Rochelle House is a Seattle based vocalist/ songwriter/ recording artist/ educator and social activist. After spending 20 years raising children exclusively, she now is an active member of Seattle’s Music Community. Her debut disc Dreams of Love, earned her a nomination for Earshot’s Golden Ear Awards, in the vocalist of the year category. Her second CD Water earned her nominations for both Vocalist of the Year, and Recording of the Year. Rochelle’s third CD Songs from a Bookmark, released in early 2014, is a group of songs, “written out in the garden when my four children were little, mostly during nap times. They are strange and kind of pretty songs. During that period I didn't have a piano and I only knew how to play the few chords on the guitar that my father had shown me when I was little. I was devoted to Joni Mitchell and under the spell of Springsteen's Nebraska while living surrounded the 80s music scene in Los Angeles. I was living completely in denial of the music theory and jazz music that I had loved so much before my children came along."
Rochelle’s cross-genre musical compositions and performances have led to the creation of New House Orchestra - An ensemble of emerging musical genius. Composed of individuals whose genius lie not only in their ability to express themselves in the genre in which they were trained, but in their unique ability and willingness to create music that lies outside of genre and inside the present moment - with a joyful and careful abandon.
Rochelle is the Founder and Director of the Neighbor Children’s Choir which is free to the children of the neighborhood and welcomes children of all abilities to come together and sing.
Rochelle is combining her passion for music with her deeply felt responsibilities to the people of the world. As a student of anti-racism she is willing to look critically at herself and the institutions that she works with create the best possible experience for everyone.

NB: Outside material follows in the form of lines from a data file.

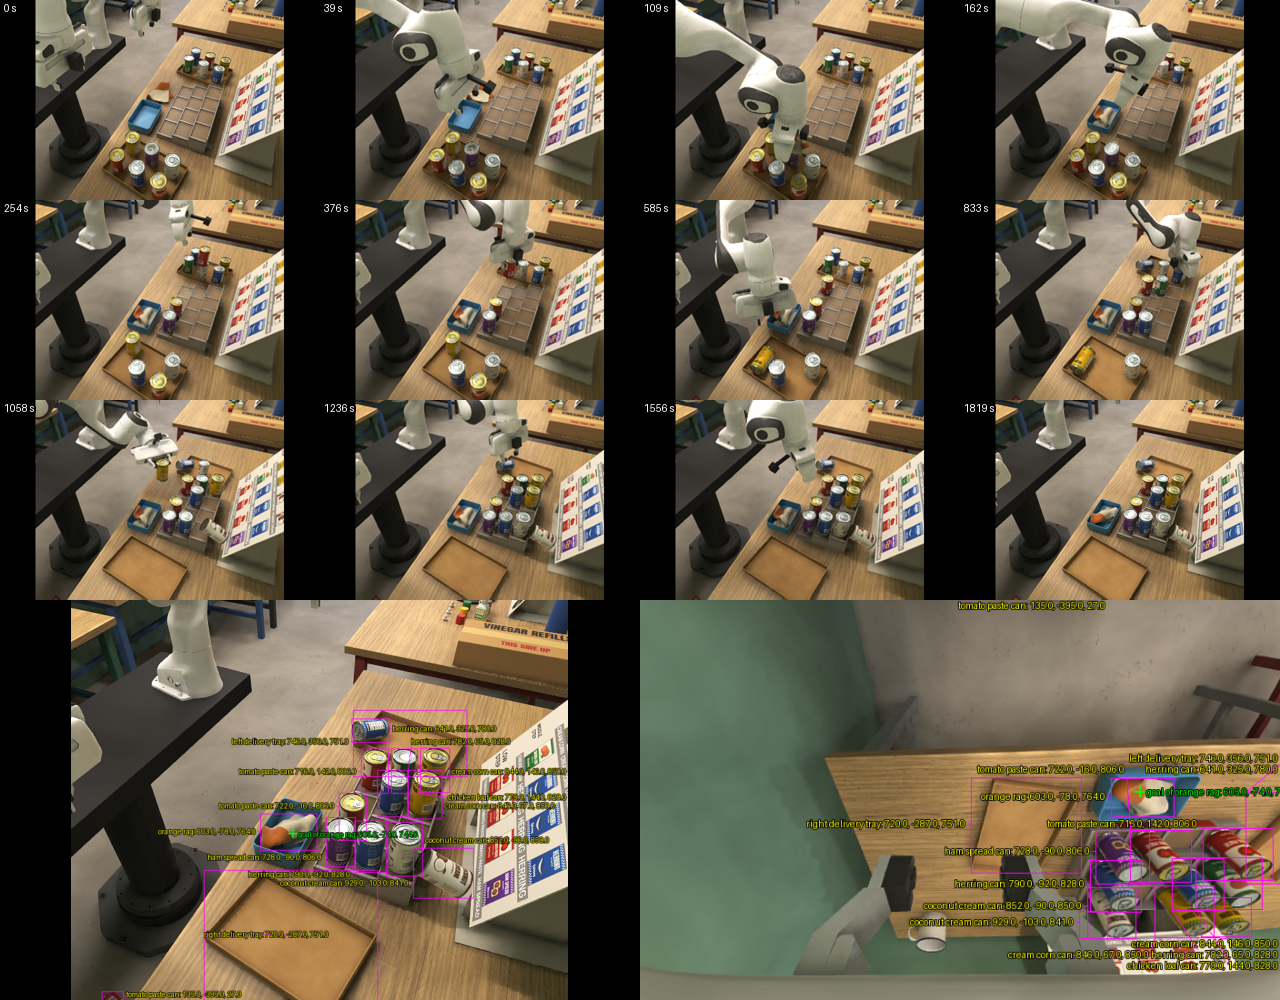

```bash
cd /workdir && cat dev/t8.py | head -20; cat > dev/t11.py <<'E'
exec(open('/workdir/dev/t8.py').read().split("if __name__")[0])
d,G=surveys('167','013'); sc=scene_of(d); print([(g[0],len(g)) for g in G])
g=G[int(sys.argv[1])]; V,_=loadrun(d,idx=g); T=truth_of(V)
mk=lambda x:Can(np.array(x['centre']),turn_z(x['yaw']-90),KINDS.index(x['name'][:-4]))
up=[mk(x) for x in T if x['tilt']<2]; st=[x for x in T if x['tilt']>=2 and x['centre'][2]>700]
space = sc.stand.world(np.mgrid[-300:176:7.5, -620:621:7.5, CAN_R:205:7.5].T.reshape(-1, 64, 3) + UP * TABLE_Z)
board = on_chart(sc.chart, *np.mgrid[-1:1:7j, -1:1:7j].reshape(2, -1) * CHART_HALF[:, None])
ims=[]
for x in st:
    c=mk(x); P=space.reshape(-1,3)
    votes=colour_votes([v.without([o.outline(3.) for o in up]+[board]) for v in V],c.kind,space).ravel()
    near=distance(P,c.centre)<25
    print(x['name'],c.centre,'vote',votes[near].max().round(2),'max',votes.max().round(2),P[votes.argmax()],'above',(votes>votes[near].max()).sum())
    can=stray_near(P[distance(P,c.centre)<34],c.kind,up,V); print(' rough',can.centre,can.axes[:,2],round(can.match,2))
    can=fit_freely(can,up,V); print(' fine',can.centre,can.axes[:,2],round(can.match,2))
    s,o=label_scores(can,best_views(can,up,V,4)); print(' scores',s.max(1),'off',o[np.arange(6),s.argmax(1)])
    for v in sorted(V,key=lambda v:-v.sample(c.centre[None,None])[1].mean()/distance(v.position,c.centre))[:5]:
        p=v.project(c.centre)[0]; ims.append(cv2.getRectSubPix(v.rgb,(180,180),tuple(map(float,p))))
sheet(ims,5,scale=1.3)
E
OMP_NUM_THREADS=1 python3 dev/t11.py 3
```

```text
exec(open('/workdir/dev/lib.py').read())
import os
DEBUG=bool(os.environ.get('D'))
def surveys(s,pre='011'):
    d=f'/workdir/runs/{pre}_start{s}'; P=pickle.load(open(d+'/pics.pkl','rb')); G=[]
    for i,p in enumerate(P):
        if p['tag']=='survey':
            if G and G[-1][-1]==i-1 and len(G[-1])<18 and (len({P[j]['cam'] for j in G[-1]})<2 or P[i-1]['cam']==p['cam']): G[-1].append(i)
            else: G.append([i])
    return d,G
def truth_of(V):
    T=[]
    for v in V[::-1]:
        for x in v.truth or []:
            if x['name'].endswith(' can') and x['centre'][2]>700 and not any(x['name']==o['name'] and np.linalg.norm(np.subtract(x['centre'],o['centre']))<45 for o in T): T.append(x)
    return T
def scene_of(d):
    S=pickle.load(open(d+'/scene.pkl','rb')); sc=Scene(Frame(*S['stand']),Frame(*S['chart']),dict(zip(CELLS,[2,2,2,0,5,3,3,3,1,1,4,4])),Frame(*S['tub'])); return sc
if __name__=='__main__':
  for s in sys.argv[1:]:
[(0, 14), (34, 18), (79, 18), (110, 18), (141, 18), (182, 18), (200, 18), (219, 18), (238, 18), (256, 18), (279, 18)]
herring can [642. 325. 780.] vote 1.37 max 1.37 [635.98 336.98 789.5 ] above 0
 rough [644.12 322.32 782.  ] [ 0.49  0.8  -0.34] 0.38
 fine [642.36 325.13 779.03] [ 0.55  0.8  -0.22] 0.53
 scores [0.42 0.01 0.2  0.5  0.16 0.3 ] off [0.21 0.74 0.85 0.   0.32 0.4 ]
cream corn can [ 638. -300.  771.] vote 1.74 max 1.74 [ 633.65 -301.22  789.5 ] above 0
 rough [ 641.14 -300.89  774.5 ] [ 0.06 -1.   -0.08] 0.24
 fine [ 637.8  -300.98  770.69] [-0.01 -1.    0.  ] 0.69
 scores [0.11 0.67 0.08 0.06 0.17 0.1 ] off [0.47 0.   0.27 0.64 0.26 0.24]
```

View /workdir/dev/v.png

She has a masters degree in Whole Systems Design which enhances her ability to conceive and design, with the understanding that there is possibility even in the most difficult moments. Devoted to creating an equitable education for all of our children, she sees the greatest role of the educator is to make sure that our students of color find a comfortable and intriguing environment in which to study, and be given the opportunity to learn the music of their ancestry, regardless of their families income.